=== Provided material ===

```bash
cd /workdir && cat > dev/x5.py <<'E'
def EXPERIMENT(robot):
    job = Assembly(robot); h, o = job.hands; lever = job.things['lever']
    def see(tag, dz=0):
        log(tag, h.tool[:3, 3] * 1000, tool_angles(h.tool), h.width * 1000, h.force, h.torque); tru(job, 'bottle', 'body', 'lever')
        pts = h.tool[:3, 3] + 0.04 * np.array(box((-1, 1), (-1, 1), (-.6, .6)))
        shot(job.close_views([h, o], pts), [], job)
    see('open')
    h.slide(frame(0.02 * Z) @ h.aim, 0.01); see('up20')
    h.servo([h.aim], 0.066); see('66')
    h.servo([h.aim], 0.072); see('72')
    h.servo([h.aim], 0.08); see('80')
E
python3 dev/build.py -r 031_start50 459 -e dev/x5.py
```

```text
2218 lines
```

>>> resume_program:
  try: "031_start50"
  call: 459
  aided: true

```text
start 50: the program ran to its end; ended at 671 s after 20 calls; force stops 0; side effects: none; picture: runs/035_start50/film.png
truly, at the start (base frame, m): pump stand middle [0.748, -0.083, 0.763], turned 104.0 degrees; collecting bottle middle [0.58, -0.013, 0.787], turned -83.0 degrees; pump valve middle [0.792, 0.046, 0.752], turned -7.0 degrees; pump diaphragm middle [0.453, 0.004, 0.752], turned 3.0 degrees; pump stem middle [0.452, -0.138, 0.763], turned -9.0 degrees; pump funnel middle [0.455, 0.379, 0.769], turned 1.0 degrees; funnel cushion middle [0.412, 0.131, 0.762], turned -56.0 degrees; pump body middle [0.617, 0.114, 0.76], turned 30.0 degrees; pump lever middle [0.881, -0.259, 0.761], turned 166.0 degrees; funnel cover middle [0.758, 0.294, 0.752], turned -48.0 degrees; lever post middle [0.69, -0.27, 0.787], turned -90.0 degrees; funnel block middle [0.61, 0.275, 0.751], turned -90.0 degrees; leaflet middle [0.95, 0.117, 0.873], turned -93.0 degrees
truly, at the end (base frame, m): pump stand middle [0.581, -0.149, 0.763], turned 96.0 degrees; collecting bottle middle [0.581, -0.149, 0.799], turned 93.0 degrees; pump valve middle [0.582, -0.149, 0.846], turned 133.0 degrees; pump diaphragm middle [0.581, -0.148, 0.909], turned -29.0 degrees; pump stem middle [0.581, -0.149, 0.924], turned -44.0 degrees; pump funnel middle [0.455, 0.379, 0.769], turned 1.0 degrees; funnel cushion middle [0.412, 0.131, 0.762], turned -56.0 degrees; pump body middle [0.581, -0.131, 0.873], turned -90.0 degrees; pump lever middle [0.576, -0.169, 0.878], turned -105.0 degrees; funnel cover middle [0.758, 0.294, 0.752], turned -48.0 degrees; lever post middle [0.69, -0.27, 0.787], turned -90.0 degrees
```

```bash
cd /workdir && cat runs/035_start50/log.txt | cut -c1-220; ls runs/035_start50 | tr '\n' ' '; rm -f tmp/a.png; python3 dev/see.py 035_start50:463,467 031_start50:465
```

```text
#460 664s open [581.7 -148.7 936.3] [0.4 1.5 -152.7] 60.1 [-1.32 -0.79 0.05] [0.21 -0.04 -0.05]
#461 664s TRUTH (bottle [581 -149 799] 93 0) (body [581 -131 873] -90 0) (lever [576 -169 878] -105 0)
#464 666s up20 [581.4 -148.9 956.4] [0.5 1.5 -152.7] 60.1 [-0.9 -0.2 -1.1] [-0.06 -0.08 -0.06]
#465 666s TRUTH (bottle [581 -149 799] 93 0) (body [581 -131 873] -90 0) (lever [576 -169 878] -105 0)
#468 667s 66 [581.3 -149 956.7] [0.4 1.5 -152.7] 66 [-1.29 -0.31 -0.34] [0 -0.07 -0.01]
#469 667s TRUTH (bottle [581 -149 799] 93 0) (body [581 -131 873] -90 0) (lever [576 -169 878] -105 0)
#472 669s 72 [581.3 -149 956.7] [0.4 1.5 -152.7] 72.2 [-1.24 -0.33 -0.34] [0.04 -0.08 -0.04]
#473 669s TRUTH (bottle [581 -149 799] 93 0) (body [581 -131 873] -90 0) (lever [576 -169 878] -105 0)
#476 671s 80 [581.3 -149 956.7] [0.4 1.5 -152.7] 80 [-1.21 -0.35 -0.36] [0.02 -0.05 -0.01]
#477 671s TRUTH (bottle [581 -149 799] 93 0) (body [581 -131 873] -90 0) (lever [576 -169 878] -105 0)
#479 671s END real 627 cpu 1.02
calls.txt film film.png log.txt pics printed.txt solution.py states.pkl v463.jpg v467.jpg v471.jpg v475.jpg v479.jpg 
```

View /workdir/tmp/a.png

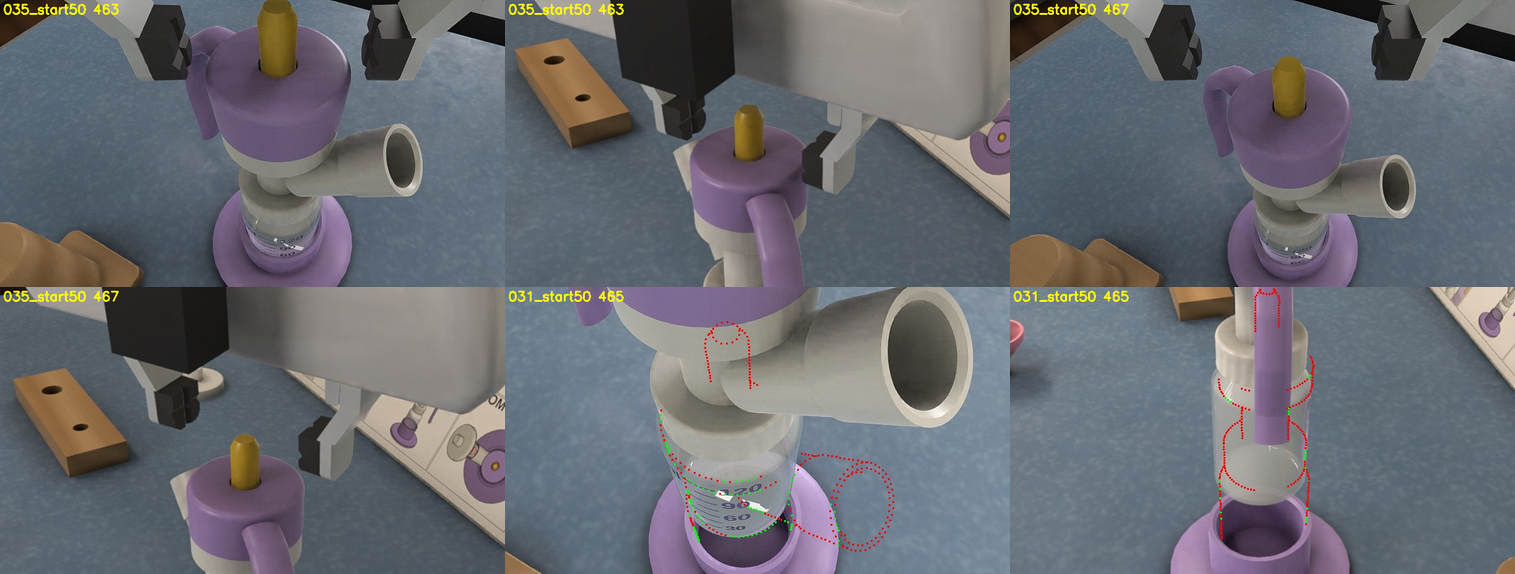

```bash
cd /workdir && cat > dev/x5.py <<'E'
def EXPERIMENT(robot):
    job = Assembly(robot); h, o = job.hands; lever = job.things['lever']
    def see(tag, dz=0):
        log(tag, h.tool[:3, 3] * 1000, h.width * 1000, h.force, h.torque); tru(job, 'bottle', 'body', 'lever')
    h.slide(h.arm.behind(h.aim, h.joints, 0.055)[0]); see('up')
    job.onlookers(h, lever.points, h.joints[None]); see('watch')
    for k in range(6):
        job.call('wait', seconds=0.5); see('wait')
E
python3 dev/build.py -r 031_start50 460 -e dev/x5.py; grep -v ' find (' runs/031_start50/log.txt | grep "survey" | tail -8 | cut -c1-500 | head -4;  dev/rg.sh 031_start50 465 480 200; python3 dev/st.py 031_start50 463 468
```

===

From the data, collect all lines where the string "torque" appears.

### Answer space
        log(tag, h.tool[:3, 3] * 1000, tool_angles(h.tool), h.width * 1000, h.force, h.torque); tru(job, 'bottle', 'body', 'lever')
        log(tag, h.tool[:3, 3] * 1000, h.width * 1000, h.force, h.torque); tru(job, 'bottle', 'body', 'lever')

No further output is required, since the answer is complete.